Folding my arms, I watched him try again, and again, until all the laughter snuffed out of his silvery eyes and frustration settled there instead. He wasn't going to surrender.

After another failed attempt, I lunged and snatched the three pebbles from their tumbling, juggled them with ease, and then launched all three into the waves, one after another.

He stared. "I almost had it."

"No, you really did not. But truly, your failure was spectacular. You should be very proud."

Laughter glittered back in his eyes. "You make it appear easy."

I arched an eyebrow. "I make a great many things appear easy, but many of them are exactly the opposite."

"Yes, I imagine they are."

His tone had changed, quietened, becoming thoughtful. Close enough to be scandalous in court, but here, on his beach, nobody saw. Just the stars and the moon, our permanent voyeur. We were not prince and fool, but two men, two almost-strangers.

My heart was a drum in my ears, hot blood in my veins, everywhere, all at once. "Why am I here, Rafe?"

"I said no questions, didn't I?" he teased, eyebrow arched. I dipped my chin. "Very well."

"If I cannot juggle, then I'll tell a tale of two kingdoms. You like stories, Levi, do you not?"

Hm, a story? "I do."

"Then you may judge mine." He stepped back and rolled his shoulders, as though freeing himself of another skin. "On the surface, all is well between these two kingdoms, but beneath, an old rift grows wider. We'll call them the Court of Flowers and the Court of Storms. How does that sound?"

My heart fluttered, but the thoughts in my head? They were dagger-sharp and focused all on Rafe. "Delightful."

"The Court of Storms churns with chaos, and the Court of Flowers, well… They are the flicker of hope in the darkness." He paced, and his boots crunched on the shingle. "How am I doing, so far?"

"Suitably dramatic, but lacking a figure your audience might sympathize with."

"Ah, yes, the protagonist. If we can call him such." He turned his face toward the sea. "A prince, although few would know it. He is afraid, you see? Afraid for so long, it's a part of him, in his veins, his bones. He hides it, hides all of himself, so the world won't know, so the Court of Storms don't sense weakness. But it's already too late. The storms have spread far beyond their borders, raining poison down on all they touch. It happened so slowly nobody noticed."

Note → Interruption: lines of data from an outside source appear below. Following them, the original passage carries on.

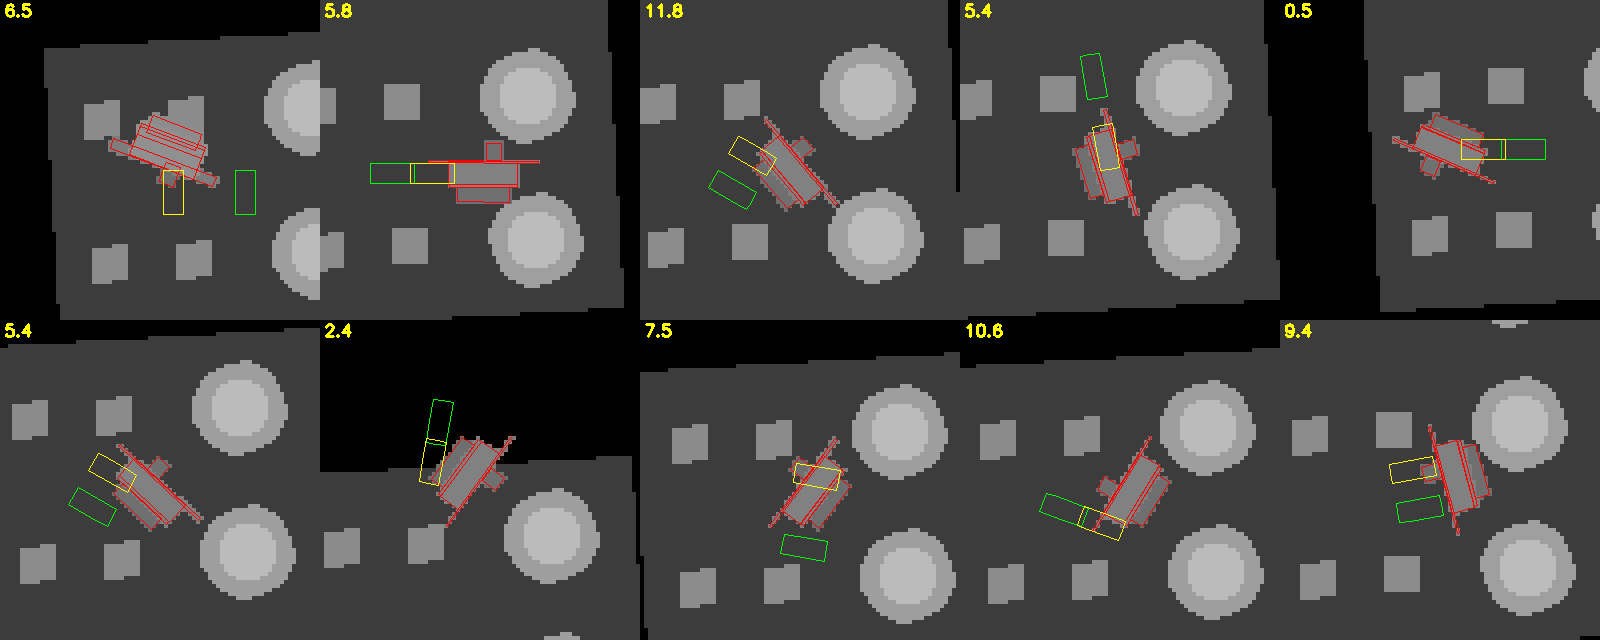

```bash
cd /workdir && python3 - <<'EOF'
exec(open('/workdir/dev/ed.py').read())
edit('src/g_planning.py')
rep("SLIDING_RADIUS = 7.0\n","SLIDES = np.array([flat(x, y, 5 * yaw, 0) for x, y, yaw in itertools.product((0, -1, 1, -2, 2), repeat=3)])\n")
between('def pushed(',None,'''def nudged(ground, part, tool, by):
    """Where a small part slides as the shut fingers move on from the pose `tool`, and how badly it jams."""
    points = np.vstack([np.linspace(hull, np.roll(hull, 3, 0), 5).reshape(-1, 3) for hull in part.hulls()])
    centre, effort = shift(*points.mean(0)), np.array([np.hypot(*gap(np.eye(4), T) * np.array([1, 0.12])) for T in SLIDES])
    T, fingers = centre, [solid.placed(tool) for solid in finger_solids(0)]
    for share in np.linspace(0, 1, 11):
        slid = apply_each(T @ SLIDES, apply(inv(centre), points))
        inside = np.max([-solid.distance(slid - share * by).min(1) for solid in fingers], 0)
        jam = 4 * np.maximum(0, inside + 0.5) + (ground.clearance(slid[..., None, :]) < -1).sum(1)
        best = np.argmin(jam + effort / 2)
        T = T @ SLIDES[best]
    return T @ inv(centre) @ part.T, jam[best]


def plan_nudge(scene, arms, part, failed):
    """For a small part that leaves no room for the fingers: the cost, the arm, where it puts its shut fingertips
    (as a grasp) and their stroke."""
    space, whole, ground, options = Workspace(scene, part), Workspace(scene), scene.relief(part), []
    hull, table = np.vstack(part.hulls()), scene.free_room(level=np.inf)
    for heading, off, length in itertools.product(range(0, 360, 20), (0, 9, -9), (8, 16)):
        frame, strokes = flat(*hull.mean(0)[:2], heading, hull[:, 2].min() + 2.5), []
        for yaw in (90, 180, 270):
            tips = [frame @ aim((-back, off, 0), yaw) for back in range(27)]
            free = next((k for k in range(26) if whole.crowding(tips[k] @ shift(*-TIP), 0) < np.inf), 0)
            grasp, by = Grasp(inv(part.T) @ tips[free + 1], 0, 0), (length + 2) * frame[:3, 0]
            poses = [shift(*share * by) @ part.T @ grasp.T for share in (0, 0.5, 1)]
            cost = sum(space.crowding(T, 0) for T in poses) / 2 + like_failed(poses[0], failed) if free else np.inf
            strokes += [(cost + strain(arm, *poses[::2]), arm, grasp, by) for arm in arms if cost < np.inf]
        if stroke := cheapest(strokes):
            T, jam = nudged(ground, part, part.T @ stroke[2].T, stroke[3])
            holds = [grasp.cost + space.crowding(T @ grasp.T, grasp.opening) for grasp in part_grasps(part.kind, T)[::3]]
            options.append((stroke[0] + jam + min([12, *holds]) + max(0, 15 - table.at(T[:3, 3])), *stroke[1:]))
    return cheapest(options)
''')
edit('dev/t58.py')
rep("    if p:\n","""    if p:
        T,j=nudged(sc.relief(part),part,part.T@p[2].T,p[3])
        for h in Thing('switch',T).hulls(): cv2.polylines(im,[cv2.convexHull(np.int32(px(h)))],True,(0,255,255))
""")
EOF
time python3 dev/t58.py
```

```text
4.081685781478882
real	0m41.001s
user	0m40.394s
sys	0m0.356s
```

My heart thumped louder and louder, his story so keen, and so true, he might as well have been calling me out right there. "Alas, I fear the story is too bleak; it needs a happy ending or your audience will not return for more."

"Well, it's not over. There is hope…" Rafe threw me his radiant smile. "Our prince is not alone in his fear. There is one other. The most unlikely of heroes. Always observed but too easily overlooked. Seen in one breath, dismissed in the next. The perfect distraction."

"A beautiful lie?" It was out before I'd thought to keep it from my lips.

Rafe's glare cut to me.

His eyes widened, then narrowed as he regained his storytelling composure. "Yes… The beautiful lie."

My heart throbbed behind my ribs. "I fear fools can never be heroes, only pawns in a prince's game."

"Not this one, for you see, he is a fool in one court, but quite something else in another."